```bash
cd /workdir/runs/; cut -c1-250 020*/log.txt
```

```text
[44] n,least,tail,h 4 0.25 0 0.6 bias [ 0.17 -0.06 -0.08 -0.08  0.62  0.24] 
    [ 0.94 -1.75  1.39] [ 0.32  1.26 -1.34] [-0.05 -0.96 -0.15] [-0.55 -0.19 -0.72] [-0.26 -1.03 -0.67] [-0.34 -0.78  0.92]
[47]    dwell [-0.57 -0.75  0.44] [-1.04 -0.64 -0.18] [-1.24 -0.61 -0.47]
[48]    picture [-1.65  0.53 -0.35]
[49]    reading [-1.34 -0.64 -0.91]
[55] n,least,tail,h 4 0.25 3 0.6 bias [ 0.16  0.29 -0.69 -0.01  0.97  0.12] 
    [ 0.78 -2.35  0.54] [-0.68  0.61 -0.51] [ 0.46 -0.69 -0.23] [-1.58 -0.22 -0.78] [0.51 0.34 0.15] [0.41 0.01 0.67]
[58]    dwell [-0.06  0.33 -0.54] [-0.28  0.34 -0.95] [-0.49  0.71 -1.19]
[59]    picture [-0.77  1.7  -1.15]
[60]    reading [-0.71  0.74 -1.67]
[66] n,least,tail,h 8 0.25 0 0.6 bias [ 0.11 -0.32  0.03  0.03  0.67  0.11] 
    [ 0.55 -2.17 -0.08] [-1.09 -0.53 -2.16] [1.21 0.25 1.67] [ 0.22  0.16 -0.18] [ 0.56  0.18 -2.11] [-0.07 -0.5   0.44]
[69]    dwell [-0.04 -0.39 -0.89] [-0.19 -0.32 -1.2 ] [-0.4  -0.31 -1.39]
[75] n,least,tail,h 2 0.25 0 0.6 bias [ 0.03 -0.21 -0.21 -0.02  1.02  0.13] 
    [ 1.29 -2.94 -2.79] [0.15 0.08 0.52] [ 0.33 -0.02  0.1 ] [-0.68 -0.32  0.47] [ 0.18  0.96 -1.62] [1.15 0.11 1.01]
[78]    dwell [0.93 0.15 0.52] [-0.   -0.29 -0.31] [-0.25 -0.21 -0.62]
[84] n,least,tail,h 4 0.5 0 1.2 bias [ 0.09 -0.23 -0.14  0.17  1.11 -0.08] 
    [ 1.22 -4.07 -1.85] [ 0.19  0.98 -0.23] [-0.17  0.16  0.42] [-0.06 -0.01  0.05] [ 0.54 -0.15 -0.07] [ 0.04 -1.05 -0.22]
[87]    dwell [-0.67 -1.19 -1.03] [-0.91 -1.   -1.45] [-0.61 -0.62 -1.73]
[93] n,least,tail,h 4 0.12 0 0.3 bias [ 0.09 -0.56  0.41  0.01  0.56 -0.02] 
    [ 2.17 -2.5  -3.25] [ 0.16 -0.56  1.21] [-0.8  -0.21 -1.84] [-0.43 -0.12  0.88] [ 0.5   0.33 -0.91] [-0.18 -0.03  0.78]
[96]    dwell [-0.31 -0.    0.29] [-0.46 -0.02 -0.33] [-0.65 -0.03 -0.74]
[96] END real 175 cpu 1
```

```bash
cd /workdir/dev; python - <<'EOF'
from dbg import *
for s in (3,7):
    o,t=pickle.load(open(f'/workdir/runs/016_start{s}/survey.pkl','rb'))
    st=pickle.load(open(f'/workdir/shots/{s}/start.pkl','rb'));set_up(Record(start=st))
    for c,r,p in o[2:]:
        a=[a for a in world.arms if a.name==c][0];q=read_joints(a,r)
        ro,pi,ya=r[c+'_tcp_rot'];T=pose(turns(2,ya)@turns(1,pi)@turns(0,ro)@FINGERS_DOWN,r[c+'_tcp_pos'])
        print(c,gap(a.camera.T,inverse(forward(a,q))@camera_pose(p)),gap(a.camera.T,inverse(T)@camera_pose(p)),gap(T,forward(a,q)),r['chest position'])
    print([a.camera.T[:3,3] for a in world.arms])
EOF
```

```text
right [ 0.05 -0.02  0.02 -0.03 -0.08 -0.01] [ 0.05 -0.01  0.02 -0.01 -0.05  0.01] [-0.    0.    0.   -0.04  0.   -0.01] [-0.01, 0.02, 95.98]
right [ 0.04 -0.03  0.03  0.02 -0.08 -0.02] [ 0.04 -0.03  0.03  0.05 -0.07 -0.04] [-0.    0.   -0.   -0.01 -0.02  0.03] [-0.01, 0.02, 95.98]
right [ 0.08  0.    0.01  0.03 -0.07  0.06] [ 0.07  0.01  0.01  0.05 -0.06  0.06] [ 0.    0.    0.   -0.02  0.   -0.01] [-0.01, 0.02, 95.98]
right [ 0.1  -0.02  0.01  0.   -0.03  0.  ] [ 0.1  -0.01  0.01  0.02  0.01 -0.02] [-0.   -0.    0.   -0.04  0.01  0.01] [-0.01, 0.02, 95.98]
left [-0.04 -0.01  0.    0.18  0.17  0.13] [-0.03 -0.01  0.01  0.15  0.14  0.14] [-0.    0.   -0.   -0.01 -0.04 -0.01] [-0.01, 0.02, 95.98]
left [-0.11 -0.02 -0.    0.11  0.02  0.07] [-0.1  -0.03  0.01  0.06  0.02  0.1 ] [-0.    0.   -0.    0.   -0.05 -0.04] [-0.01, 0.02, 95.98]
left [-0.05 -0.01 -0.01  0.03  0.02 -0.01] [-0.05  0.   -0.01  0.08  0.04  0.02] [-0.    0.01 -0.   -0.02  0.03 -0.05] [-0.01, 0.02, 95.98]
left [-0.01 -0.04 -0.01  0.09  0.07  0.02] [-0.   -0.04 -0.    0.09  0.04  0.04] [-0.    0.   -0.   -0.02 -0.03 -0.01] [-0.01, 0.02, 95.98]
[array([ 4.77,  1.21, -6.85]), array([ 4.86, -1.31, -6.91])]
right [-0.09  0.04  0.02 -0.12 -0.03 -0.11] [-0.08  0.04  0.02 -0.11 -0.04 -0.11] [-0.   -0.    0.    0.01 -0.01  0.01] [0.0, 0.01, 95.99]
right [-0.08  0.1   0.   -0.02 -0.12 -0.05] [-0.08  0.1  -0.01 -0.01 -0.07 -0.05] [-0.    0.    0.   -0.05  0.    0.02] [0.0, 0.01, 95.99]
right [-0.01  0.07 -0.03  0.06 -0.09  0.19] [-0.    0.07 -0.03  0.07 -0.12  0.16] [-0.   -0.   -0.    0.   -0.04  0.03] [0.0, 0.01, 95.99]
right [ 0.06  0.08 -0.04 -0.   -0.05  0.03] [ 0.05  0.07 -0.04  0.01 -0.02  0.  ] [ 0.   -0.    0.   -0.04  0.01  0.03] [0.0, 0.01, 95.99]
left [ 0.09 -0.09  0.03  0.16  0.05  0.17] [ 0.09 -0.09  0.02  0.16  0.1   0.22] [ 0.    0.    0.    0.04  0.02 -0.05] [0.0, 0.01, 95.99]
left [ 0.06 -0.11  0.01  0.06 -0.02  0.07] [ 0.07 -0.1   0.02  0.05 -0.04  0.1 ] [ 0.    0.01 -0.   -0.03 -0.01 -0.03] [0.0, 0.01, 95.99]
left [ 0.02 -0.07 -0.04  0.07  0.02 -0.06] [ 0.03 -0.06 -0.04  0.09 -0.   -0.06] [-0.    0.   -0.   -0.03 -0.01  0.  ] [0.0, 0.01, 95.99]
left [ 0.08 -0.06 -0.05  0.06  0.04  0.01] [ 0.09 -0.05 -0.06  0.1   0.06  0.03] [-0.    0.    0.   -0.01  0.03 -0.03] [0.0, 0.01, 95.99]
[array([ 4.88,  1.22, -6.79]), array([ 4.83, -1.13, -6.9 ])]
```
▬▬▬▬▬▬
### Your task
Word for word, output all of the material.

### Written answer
```bash
cd /workdir/runs/; cut -c1-250 020*/log.txt
```

```text
[44] n,least,tail,h 4 0.25 0 0.6 bias [ 0.17 -0.06 -0.08 -0.08  0.62  0.24] 
    [ 0.94 -1.75  1.39] [ 0.32  1.26 -1.34] [-0.05 -0.96 -0.15] [-0.55 -0.19 -0.72] [-0.26 -1.03 -0.67] [-0.34 -0.78  0.92]
[47]    dwell [-0.57 -0.75  0.44] [-1.04 -0.64 -0.18] [-1.24 -0.61 -0.47]
[48]    picture [-1.65  0.53 -0.35]
[49]    reading [-1.34 -0.64 -0.91]
[55] n,least,tail,h 4 0.25 3 0.6 bias [ 0.16  0.29 -0.69 -0.01  0.97  0.12] 
    [ 0.78 -2.35  0.54] [-0.68  0.61 -0.51] [ 0.46 -0.69 -0.23] [-1.58 -0.22 -0.78] [0.51 0.34 0.15] [0.41 0.01 0.67]
[58]    dwell [-0.06  0.33 -0.54] [-0.28  0.34 -0.95] [-0.49  0.71 -1.19]
[59]    picture [-0.77  1.7  -1.15]
[60]    reading [-0.71  0.74 -1.67]
[66] n,least,tail,h 8 0.25 0 0.6 bias [ 0.11 -0.32  0.03  0.03  0.67  0.11] 
    [ 0.55 -2.17 -0.08] [-1.09 -0.53 -2.16] [1.21 0.25 1.67] [ 0.22  0.16 -0.18] [ 0.56  0.18 -2.11] [-0.07 -0.5   0.44]
[69]    dwell [-0.04 -0.39 -0.89] [-0.19 -0.32 -1.2 ] [-0.4  -0.31 -1.39]
[75] n,least,tail,h 2 0.25 0 0.6 bias [ 0.03 -0.21 -0.21 -0.02  1.02  0.13] 
    [ 1.29 -2.94 -2.79] [0.15 0.08 0.52] [ 0.33 -0.02  0.1 ] [-0.68 -0.32  0.47] [ 0.18  0.96 -1.62] [1.15 0.11 1.01]
[78]    dwell [0.93 0.15 0.52] [-0.   -0.29 -0.31] [-0.25 -0.21 -0.62]
[84] n,least,tail,h 4 0.5 0 1.2 bias [ 0.09 -0.23 -0.14  0.17  1.11 -0.08] 
    [ 1.22 -4.07 -1.85] [ 0.19  0.98 -0.23] [-0.17  0.16  0.42] [-0.06 -0.01  0.05] [ 0.54 -0.15 -0.07] [ 0.04 -1.05 -0.22]
[87]    dwell [-0.67 -1.19 -1.03] [-0.91 -1.   -1.45] [-0.61 -0.62 -1.73]
[93] n,least,tail,h 4 0.12 0 0.3 bias [ 0.09 -0.56  0.41  0.01  0.56 -0.02] 
    [ 2.17 -2.5  -3.25] [ 0.16 -0.56  1.21] [-0.8  -0.21 -1.84] [-0.43 -0.12  0.88] [ 0.5   0.33 -0.91] [-0.18 -0.03  0.78]
[96]    dwell [-0.31 -0.    0.29] [-0.46 -0.02 -0.33] [-0.65 -0.03 -0.74]
[96] END real 175 cpu 1
```

```bash
cd /workdir/dev; python - <<'EOF'
from dbg import *
for s in (3,7):
    o,t=pickle.load(open(f'/workdir/runs/016_start{s}/survey.pkl','rb'))
    st=pickle.load(open(f'/workdir/shots/{s}/start.pkl','rb'));set_up(Record(start=st))
    for c,r,p in o[2:]:
        a=[a for a in world.arms if a.name==c][0];q=read_joints(a,r)
        ro,pi,ya=r[c+'_tcp_rot'];T=pose(turns(2,ya)@turns(1,pi)@turns(0,ro)@FINGERS_DOWN,r[c+'_tcp_pos'])
        print(c,gap(a.camera.T,inverse(forward(a,q))@camera_pose(p)),gap(a.camera.T,inverse(T)@camera_pose(p)),gap(T,forward(a,q)),r['chest position'])
    print([a.camera.T[:3,3] for a in world.arms])
EOF
```

```text
right [ 0.05 -0.02  0.02 -0.03 -0.08 -0.01] [ 0.05 -0.01  0.02 -0.01 -0.05  0.01] [-0.    0.    0.   -0.04  0.   -0.01] [-0.01, 0.02, 95.98]
right [ 0.04 -0.03  0.03  0.02 -0.08 -0.02] [ 0.04 -0.03  0.03  0.05 -0.07 -0.04] [-0.    0.   -0.   -0.01 -0.02  0.03] [-0.01, 0.02, 95.98]
right [ 0.08  0.    0.01  0.03 -0.07  0.06] [ 0.07  0.01  0.01  0.05 -0.06  0.06] [ 0.    0.    0.   -0.02  0.   -0.01] [-0.01, 0.02, 95.98]
right [ 0.1  -0.02  0.01  0.   -0.03  0.  ] [ 0.1  -0.01  0.01  0.02  0.01 -0.02] [-0.   -0.    0.   -0.04  0.01  0.01] [-0.01, 0.02, 95.98]
left [-0.04 -0.01  0.    0.18  0.17  0.13] [-0.03 -0.01  0.01  0.15  0.14  0.14] [-0.    0.   -0.   -0.01 -0.04 -0.01] [-0.01, 0.02, 95.98]
left [-0.11 -0.02 -0.    0.11  0.02  0.07] [-0.1  -0.03  0.01  0.06  0.02  0.1 ] [-0.    0.   -0.    0.   -0.05 -0.04] [-0.01, 0.02, 95.98]
left [-0.05 -0.01 -0.01  0.03  0.02 -0.01] [-0.05  0.   -0.01  0.08  0.04  0.02] [-0.    0.01 -0.   -0.02  0.03 -0.05] [-0.01, 0.02, 95.98]
left [-0.01 -0.04 -0.01  0.09  0.07  0.02] [-0.   -0.04 -0.    0.09  0.04  0.04] [-0.    0.   -0.   -0.02 -0.03 -0.01] [-0.01, 0.02, 95.98]
[array([ 4.77,  1.21, -6.85]), array([ 4.86, -1.31, -6.91])]
right [-0.09  0.04  0.02 -0.12 -0.03 -0.11] [-0.08  0.04  0.02 -0.11 -0.04 -0.11] [-0.   -0.    0.    0.01 -0.01  0.01] [0.0, 0.01, 95.99]
right [-0.08  0.1   0.   -0.02 -0.12 -0.05] [-0.08  0.1  -0.01 -0.01 -0.07 -0.05] [-0.    0.    0.   -0.05  0.    0.02] [0.0, 0.01, 95.99]
right [-0.01  0.07 -0.03  0.06 -0.09  0.19] [-0.    0.07 -0.03  0.07 -0.12  0.16] [-0.   -0.   -0.    0.   -0.04  0.03] [0.0, 0.01, 95.99]
right [ 0.06  0.08 -0.04 -0.   -0.05  0.03] [ 0.05  0.07 -0.04  0.01 -0.02  0.  ] [ 0.   -0.    0.   -0.04  0.01  0.03] [0.0, 0.01, 95.99]
left [ 0.09 -0.09  0.03  0.16  0.05  0.17] [ 0.09 -0.09  0.02  0.16  0.1   0.22] [ 0.    0.    0.    0.04  0.02 -0.05] [0.0, 0.01, 95.99]
left [ 0.06 -0.11  0.01  0.06 -0.02  0.07] [ 0.07 -0.1   0.02  0.05 -0.04  0.1 ] [ 0.    0.01 -0.   -0.03 -0.01 -0.03] [0.0, 0.01, 95.99]
left [ 0.02 -0.07 -0.04  0.07  0.02 -0.06] [ 0.03 -0.06 -0.04  0.09 -0.   -0.06] [-0.    0.   -0.   -0.03 -0.01  0.  ] [0.0, 0.01, 95.99]
left [ 0.08 -0.06 -0.05  0.06  0.04  0.01] [ 0.09 -0.05 -0.06  0.1   0.06  0.03] [-0.    0.    0.   -0.01  0.03 -0.03] [0.0, 0.01, 95.99]
[array([ 4.88,  1.22, -6.79]), array([ 4.83, -1.13, -6.9 ])]
```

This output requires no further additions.